In Hamilton's Anita Blake series, the assassin Edward says, in Obsidian Butterfly, perhaps a nod to Octavio Paz and my favorite of the series, the lynchpin:

"The Greeks believed that once there were no male and female, that all souls were one.  Then the souls were torn apart, male and female.  The Greeks thought that when you found the other half of your soul, your soul mate, that it would be your perfect lover.  But I think if you find your other half, you would be too much alike to be lovers, but you would still be soul mates. . . . She [Anita] is like a piece of my soul."


(Probably an allusion to Aristophanes's treatment of love in the Symposium.)

I disagree with the premise of The Hunger Games and the other "warrior princess" texts that the journey of the hero must involve a moral need to fight in hideous and brutal conflict against dehumanized, contemptible enemies.  List of excuses: she is protecting her sister, she is caught up in an insane dictatorship and her hand is forced, she commits her final act of vigilante murder to protect society from repeating the same future, etc.

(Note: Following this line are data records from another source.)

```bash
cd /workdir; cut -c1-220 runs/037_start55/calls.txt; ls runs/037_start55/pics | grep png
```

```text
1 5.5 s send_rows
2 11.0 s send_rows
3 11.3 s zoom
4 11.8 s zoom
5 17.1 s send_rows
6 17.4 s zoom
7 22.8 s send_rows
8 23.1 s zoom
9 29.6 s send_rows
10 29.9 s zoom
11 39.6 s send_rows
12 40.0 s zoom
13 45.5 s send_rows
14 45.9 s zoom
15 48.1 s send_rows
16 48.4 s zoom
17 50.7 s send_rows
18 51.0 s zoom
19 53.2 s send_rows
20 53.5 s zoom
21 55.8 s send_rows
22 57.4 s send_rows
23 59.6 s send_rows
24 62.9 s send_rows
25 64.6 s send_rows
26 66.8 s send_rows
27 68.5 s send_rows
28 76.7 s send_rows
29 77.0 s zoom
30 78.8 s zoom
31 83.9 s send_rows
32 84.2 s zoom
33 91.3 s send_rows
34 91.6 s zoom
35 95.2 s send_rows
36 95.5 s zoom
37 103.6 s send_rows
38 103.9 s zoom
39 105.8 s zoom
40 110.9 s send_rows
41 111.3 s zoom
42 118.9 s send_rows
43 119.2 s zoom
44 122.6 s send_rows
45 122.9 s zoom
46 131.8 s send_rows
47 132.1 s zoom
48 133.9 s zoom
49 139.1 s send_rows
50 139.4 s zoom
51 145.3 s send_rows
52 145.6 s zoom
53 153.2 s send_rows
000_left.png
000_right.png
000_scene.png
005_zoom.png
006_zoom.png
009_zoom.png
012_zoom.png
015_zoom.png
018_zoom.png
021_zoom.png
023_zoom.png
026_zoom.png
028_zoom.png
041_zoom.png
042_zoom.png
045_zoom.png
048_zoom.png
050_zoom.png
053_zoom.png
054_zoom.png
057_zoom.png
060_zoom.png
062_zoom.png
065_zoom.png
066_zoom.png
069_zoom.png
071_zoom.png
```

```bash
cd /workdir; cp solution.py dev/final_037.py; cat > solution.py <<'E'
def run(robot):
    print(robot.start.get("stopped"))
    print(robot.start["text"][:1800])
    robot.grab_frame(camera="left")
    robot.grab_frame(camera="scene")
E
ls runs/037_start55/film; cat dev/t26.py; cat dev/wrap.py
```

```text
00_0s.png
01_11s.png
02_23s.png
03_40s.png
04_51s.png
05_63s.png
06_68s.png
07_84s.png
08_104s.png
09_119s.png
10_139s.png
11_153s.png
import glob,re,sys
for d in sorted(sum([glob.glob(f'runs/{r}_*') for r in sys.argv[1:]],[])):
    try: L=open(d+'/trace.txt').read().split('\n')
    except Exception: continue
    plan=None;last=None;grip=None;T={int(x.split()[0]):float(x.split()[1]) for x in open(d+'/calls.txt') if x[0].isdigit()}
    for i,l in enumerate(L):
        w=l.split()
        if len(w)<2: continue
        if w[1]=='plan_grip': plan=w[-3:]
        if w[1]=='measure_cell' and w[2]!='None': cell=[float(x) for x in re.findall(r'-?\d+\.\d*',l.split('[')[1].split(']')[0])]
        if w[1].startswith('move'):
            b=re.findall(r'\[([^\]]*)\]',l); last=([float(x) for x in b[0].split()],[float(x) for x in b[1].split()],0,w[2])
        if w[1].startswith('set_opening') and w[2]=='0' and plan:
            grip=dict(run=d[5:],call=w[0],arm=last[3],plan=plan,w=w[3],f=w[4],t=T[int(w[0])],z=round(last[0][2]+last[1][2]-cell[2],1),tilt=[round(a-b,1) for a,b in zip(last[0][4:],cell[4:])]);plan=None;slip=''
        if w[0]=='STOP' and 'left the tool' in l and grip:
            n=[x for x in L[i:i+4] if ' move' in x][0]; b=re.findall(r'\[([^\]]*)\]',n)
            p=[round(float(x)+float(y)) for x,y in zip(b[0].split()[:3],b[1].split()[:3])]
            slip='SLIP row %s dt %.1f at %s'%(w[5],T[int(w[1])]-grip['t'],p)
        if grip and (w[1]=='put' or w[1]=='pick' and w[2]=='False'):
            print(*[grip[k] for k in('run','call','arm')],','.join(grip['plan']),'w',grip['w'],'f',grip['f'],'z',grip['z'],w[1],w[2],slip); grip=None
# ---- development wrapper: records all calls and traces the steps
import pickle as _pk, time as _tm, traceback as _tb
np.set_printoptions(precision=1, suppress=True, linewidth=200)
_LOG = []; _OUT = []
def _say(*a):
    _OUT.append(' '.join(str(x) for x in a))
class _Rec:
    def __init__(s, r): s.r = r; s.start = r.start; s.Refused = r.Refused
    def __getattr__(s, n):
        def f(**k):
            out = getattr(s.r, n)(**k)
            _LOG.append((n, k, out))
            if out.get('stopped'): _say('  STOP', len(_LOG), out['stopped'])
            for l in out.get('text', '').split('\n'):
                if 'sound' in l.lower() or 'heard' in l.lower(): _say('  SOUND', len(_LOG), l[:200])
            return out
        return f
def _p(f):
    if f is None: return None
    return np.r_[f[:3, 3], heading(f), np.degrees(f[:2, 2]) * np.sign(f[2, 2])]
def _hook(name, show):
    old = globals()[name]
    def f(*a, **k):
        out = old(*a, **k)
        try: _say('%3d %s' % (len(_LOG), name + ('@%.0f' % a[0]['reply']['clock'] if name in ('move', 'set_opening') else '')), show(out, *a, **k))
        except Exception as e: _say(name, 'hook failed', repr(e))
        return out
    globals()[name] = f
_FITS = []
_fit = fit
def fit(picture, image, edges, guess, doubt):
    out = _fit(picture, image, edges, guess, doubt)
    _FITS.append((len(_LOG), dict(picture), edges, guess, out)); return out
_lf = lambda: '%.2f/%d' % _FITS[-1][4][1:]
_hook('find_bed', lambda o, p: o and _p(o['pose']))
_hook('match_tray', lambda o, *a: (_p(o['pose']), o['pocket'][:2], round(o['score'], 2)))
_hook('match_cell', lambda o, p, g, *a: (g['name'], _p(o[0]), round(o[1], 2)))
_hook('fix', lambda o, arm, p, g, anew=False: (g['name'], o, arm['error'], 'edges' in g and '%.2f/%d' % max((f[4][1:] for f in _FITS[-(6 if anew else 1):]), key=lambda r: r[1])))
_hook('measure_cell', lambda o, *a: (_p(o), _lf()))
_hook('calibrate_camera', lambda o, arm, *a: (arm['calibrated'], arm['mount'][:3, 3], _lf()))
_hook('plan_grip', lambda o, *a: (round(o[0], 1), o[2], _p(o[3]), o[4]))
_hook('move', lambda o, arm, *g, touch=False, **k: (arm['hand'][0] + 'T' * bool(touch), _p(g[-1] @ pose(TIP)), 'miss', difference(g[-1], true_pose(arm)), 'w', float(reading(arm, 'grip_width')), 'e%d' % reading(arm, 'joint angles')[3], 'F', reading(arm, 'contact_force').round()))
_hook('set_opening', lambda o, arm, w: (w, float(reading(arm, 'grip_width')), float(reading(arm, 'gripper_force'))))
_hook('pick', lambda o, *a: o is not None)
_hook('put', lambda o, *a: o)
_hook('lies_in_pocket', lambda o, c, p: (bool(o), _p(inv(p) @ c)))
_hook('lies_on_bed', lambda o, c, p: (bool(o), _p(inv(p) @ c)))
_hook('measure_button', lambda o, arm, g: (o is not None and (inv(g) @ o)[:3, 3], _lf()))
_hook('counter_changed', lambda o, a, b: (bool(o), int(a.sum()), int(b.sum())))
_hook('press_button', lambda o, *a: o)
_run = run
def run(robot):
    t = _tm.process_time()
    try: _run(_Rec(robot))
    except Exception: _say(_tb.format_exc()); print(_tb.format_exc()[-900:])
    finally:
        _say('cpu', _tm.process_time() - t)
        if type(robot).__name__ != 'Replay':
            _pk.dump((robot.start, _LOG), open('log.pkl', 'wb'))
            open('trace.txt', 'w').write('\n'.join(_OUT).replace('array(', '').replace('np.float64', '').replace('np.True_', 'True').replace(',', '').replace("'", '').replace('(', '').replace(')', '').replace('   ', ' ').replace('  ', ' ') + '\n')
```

Really?  Why do we (especially we feminists!) write, and enjoy, such narratives with such strictures?  Will there ever be a time when we write ourselves a better future?  Webster's duchess had not such a death in his sources.

Cassandra Clare's series The Mortal Instruments (at right; coming to film in 2013) features brutal war between sympathetic heroes and (often literally) demonized enemies, too, but its central heroine, Clary Fray, is far more than a warrior princess. She has the gift of writing, a gift that comes alive in a profoundly beautiful and surprising metaphor:

Valentine whirled. Clary, lying half-conscious in the sand, her wrists and arms a screaming agony, stared defiantly back. For a moment their eyes met — and he looked at her, really looked at her, and she realized it was the first time her father had ever looked her in the face and seen her. The first and only time.
“Clarissa,” he said. “What have you done?”
Clary stretched out her hand, and with her finger she wrote in the sand at his feet. She didn’t draw runes.
She drew words: the words he had said to her the first time he’d seen what she could do, when she’d drawn the rune that had destroyed his ship.
MENE MENE TEKEL UPHARSIN.
Writing can be destructive, creative, transformative.

And of course there's always, always Lyra in His Dark Materials, with her unmistakable journey out of ignorance.